В толпе, приостановившейся на минуту, послышались смех и оживленные разговоры. Фомин, все еще улыбаясь, скомандовал:
– По ко-о-ням!..
Багровея от сдерживаемого смеха, Григорий поскакал к своему взводу.
Растянувшийся по грязной дороге фоминский отряд выбрался уже на бугор, скрылся из глаз негостеприимный хутор, а Григорий все еще изредка улыбался, думал: «Хорошо, что веселый народ мы, казаки. Шутка у нас гостюет чаще, чем горе, а, не дай бог, делалось бы все всурьез – при такой жизни давно бы завеситься можно!» Веселое настроение долго не покидало его, и только на привале он с тревогой и горечью подумал о том, что казаков, наверное, не удастся поднять и что вся фоминская затея обречена на неизбежный провал.
XIII
Шла весна.
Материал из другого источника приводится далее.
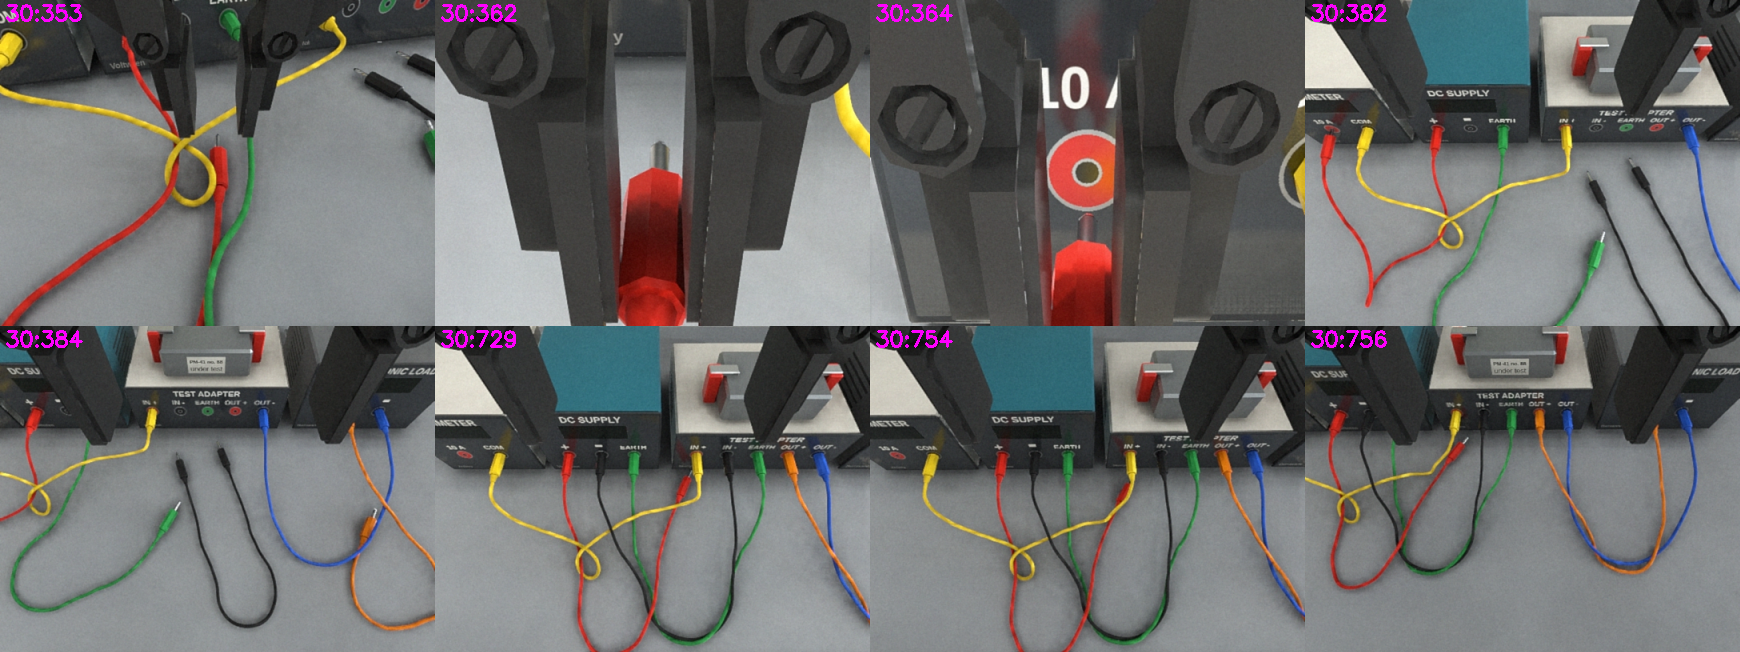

Сильнее пригревало солнце. На южных склонах бугров потаял снег, и рыжая от прошлогодней травы земля в полдень уже покрывалась прозрачной сиреневой дымкой испарений. На сугревах, на курганах, из-под вросших в суглинок самородных камней показались первые, ярко-зеленые острые ростки травы медвянки. Обнажилась зябь. С брошенных зимних дорог грачи перекочевали на гумна, на затопленную талой водой озимь. В логах и балках снег лежал синий, доверху напитанный влагой; оттуда все еще сурово веяло холодом, но уже тонко и певуче звенели в ярах под снегом невидимые глазу вешние ручейки, и совсем по-весеннему, чуть приметно и нежно зазеленели в перелесках стволы тополей.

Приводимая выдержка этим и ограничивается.